Le fichu bulletin de l'élève


HeilmannWeatherReport.jpgIl ne peut pas y avoir de totalité de la communication.
(Paul Ricoeur)

J’ai participé, coup sur coup, à deux journées de débats sur le fichu bulletin scolaire. La première, à l’école, portait sur l’absurde table de conversion des cotes en pourcentage. La deuxième, dont je sors au moment où j’écris ces lignes, s’attaquait à l’action du RAEQ devant l’intention de la ministre de l’Éducation de procéder à l’évaluation des connaissances. À la suite de cette double fusillade, j’en conclus que le bulletin, dans sa forme actuelle, est une relique d’une autre époque, mal adaptée surtout à une réforme. Néanmoins, il faut composer avec les circonstances.

Comme le disait Michel Laurier, doyen de la Faculté des sciences de l’éducation de l’Université de Montréal, l’évaluation en éducation ne sera jamais qu’un compromis entre l’idéal et le possible, que délimite une panoplie de contraintes. Or, dans la triste réalité des compétences chiffrées et de la menace de l’évaluation des connaissances, il faut bien envisager une action politique. D’autres que moi sont plus aguerris à ces escarmouches et je leur laisse le soin de déterminer la tactique à adopter. Toutefois, je suis favorable à certaines idées exprimées :

    • valoriser les connaissances en reconnaissant leur rôle dans la réalisation d’une compétence; l’emphase sur les compétences a eu un effet réducteur sur les connaissances;

    • faire valoir que les connaissances sont déjà évaluées par le biais des compétences;

    • faire preuve de prudence dans l’énumération des connaissances associées aux compétences afin de ne pas se prêter au jeu de la ministre et ouvrir la porte à une éventuelle évaluation desdites connaissances.

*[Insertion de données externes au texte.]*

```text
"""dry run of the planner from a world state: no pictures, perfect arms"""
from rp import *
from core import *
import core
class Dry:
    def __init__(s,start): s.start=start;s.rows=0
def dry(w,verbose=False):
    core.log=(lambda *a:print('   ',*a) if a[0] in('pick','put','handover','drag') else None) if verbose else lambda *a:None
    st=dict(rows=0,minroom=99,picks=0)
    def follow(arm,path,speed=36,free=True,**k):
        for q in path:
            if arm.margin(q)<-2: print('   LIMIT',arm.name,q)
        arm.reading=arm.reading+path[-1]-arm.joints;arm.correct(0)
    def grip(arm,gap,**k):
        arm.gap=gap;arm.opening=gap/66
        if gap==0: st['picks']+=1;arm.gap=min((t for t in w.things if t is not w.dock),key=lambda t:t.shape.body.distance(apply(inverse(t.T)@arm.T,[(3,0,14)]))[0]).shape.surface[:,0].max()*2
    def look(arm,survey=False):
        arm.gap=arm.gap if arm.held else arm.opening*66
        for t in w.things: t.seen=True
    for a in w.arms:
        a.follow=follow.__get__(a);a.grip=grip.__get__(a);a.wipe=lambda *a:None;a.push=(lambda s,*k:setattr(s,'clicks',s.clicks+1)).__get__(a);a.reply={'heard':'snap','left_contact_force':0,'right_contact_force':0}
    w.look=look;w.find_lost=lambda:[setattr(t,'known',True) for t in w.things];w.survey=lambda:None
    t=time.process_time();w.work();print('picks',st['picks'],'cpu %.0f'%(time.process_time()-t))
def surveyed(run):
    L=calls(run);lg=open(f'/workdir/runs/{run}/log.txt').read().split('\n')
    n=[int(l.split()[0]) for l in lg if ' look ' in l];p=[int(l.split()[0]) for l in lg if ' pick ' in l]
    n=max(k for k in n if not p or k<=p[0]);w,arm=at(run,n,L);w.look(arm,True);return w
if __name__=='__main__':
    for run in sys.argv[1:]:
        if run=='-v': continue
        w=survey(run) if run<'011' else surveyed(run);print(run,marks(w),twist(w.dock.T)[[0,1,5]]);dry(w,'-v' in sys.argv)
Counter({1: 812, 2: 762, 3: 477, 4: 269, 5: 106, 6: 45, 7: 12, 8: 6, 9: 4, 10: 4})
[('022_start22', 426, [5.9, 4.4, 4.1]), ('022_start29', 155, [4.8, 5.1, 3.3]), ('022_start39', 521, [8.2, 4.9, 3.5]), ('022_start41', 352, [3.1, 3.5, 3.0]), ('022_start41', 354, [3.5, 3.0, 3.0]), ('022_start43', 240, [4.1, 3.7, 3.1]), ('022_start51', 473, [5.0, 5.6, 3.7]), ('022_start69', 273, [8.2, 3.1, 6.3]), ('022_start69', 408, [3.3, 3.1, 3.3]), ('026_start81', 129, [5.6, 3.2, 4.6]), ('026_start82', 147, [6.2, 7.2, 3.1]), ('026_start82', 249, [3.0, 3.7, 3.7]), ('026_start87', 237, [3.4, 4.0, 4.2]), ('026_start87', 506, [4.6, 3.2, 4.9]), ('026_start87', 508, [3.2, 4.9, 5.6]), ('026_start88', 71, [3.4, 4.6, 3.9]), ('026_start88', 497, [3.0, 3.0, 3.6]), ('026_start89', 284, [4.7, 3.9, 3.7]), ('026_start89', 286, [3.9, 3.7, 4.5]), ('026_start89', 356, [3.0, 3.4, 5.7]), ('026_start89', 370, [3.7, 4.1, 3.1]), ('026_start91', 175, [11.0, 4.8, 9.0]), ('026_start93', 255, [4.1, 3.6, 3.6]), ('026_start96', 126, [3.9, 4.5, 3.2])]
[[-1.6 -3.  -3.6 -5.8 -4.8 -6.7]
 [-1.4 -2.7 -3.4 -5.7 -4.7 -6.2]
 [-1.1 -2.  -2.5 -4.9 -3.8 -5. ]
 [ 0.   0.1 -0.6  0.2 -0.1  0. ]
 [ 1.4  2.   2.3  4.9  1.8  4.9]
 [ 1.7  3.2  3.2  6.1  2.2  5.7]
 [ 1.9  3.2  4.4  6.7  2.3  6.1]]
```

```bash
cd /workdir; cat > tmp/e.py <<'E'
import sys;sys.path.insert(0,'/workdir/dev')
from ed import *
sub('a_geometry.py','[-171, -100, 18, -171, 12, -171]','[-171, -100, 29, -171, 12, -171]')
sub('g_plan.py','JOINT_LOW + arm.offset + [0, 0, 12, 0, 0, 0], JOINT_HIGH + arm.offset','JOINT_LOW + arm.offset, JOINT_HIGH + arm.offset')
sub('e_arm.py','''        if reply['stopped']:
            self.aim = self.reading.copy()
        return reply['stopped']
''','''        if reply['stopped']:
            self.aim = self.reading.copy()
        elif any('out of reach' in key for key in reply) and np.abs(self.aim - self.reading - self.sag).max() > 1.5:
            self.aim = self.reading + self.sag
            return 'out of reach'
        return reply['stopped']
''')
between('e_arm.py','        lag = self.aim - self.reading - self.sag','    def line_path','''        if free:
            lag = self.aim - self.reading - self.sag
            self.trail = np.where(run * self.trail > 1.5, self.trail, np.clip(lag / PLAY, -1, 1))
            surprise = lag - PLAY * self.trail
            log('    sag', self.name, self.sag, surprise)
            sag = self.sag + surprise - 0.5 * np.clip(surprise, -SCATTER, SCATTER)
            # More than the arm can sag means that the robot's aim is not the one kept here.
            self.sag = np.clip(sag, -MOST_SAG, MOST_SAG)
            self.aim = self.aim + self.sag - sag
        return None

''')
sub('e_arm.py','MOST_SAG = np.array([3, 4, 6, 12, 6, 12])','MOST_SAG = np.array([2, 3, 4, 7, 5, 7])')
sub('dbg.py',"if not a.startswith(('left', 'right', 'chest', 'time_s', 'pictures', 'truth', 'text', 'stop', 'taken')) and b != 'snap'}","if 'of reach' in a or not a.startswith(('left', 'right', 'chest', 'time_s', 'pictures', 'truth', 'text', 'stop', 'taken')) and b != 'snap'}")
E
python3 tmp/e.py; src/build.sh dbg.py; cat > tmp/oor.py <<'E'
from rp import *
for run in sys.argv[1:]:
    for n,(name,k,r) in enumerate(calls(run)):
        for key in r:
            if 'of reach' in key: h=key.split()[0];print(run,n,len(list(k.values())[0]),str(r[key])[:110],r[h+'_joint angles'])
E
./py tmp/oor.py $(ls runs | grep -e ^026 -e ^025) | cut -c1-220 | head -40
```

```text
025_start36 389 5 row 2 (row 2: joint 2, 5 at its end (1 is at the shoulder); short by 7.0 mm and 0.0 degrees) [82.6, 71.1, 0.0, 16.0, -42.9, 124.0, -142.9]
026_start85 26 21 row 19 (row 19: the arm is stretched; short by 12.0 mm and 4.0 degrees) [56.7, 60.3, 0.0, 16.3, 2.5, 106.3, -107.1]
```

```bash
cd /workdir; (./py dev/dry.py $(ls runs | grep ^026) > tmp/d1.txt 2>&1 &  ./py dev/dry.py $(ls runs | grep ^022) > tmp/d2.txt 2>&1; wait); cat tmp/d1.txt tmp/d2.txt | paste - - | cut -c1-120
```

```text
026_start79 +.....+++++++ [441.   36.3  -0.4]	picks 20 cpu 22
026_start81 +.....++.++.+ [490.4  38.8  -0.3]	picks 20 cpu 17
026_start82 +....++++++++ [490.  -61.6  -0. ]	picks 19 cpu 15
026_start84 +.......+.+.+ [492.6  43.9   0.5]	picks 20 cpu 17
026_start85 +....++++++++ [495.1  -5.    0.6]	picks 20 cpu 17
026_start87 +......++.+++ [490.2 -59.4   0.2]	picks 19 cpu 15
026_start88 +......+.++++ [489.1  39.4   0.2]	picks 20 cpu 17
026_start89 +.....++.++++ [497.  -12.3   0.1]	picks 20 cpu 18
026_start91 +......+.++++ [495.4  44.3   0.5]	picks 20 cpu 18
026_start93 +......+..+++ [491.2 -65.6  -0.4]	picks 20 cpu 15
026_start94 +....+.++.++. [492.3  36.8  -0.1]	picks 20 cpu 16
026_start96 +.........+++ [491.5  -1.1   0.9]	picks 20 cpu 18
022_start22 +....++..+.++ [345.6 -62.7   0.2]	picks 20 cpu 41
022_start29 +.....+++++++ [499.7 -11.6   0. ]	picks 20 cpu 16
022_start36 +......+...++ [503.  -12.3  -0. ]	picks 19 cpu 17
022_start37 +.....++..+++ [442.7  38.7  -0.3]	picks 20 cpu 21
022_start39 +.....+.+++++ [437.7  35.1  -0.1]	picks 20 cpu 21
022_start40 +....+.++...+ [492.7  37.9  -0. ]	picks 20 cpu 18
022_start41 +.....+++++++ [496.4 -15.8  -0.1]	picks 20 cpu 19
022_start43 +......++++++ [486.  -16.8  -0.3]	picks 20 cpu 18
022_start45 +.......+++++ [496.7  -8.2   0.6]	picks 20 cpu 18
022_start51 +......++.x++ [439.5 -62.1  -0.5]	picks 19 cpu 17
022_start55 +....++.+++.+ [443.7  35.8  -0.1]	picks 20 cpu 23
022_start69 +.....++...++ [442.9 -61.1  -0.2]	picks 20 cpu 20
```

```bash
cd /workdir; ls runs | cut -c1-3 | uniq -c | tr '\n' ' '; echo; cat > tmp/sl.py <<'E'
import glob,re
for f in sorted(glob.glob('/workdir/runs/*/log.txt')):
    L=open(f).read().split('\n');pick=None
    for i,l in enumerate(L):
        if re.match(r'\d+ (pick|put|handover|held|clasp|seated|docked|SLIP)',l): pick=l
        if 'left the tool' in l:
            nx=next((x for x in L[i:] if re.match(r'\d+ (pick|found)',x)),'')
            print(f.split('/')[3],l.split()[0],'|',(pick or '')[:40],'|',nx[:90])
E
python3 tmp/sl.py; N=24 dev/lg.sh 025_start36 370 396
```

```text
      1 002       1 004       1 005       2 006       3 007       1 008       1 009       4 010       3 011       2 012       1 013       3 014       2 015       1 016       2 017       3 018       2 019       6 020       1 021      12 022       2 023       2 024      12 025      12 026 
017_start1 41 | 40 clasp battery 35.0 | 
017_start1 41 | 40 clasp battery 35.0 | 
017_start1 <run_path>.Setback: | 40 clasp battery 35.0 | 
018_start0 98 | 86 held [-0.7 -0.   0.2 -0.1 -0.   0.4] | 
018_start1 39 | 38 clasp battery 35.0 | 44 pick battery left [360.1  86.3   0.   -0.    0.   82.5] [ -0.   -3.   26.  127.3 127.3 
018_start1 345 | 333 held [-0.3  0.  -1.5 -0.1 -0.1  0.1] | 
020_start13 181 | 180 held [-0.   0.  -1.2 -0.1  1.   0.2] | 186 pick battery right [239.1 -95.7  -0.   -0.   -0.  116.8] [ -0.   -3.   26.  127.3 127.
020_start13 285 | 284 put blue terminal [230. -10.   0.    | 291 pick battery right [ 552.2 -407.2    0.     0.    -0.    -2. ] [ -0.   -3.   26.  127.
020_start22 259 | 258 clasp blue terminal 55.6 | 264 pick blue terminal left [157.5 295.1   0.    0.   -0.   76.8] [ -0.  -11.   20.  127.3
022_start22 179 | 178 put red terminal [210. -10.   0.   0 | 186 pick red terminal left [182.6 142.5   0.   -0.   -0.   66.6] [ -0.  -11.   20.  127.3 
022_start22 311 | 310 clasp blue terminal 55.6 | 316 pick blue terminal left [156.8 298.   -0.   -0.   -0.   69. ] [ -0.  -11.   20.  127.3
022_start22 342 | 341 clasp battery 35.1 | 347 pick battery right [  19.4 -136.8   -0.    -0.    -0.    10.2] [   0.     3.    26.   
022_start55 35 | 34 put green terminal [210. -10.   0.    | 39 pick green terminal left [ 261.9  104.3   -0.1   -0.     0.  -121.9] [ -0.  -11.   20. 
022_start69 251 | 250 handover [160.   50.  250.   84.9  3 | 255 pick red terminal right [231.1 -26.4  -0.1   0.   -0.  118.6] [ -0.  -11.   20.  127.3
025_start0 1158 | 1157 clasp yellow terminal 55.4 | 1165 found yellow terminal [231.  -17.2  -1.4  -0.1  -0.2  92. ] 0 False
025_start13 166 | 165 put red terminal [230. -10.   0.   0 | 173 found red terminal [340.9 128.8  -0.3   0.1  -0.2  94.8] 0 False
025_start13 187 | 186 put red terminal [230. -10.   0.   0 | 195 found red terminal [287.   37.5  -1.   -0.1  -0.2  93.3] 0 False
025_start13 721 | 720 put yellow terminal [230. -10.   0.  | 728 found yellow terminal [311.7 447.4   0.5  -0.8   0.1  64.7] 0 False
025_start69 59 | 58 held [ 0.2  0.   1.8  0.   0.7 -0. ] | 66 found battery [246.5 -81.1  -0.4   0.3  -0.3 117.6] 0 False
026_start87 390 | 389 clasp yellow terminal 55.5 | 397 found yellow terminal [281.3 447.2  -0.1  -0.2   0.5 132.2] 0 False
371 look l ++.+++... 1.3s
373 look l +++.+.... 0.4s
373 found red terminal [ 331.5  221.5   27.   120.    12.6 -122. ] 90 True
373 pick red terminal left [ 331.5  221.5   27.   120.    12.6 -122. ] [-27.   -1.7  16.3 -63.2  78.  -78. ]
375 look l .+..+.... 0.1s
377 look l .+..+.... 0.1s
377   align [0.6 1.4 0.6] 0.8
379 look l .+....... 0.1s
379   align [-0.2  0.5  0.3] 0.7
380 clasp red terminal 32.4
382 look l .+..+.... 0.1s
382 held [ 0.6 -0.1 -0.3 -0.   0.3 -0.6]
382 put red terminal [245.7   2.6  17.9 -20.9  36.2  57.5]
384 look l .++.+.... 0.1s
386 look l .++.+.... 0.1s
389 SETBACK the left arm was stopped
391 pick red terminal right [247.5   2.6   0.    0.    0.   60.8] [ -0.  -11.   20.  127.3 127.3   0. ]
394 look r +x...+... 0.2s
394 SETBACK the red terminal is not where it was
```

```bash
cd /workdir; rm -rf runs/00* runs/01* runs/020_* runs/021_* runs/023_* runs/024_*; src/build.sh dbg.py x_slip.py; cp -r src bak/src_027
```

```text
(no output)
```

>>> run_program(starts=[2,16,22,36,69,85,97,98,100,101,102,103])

    • envisager l’évaluation de certaines connaissances dites essentielles, considérées dans une dualité ou un continuum connaissance-compétence, notamment au primaire.

Quoi qu’il en soit, l’idée d’évaluer les connaissances reliées à une compétence est une aberration, en raison de leur nombre. Sans compter le piège inévitable des connaissances déclaratives, au détriment des connaissances procédurales et conditionnelles (Jacques Tardif, 1992), voire stratégiques, comme le faisait remarquer Michel Laurier.

La bureaucratisation de l’évaluation a fait en sorte de créer un monstre. Le passage à un bulletin de huit pages, d’une page qu’il était, ne saurait être considéré comme un progrès quand on envisage toute l’énergie dépensée en amont pour sa réalisation, et en aval pour sa compréhension. D’autant plus que ce long diagnostic ne comporte aucune recommandation pronostique pour venir en aide à l’élève.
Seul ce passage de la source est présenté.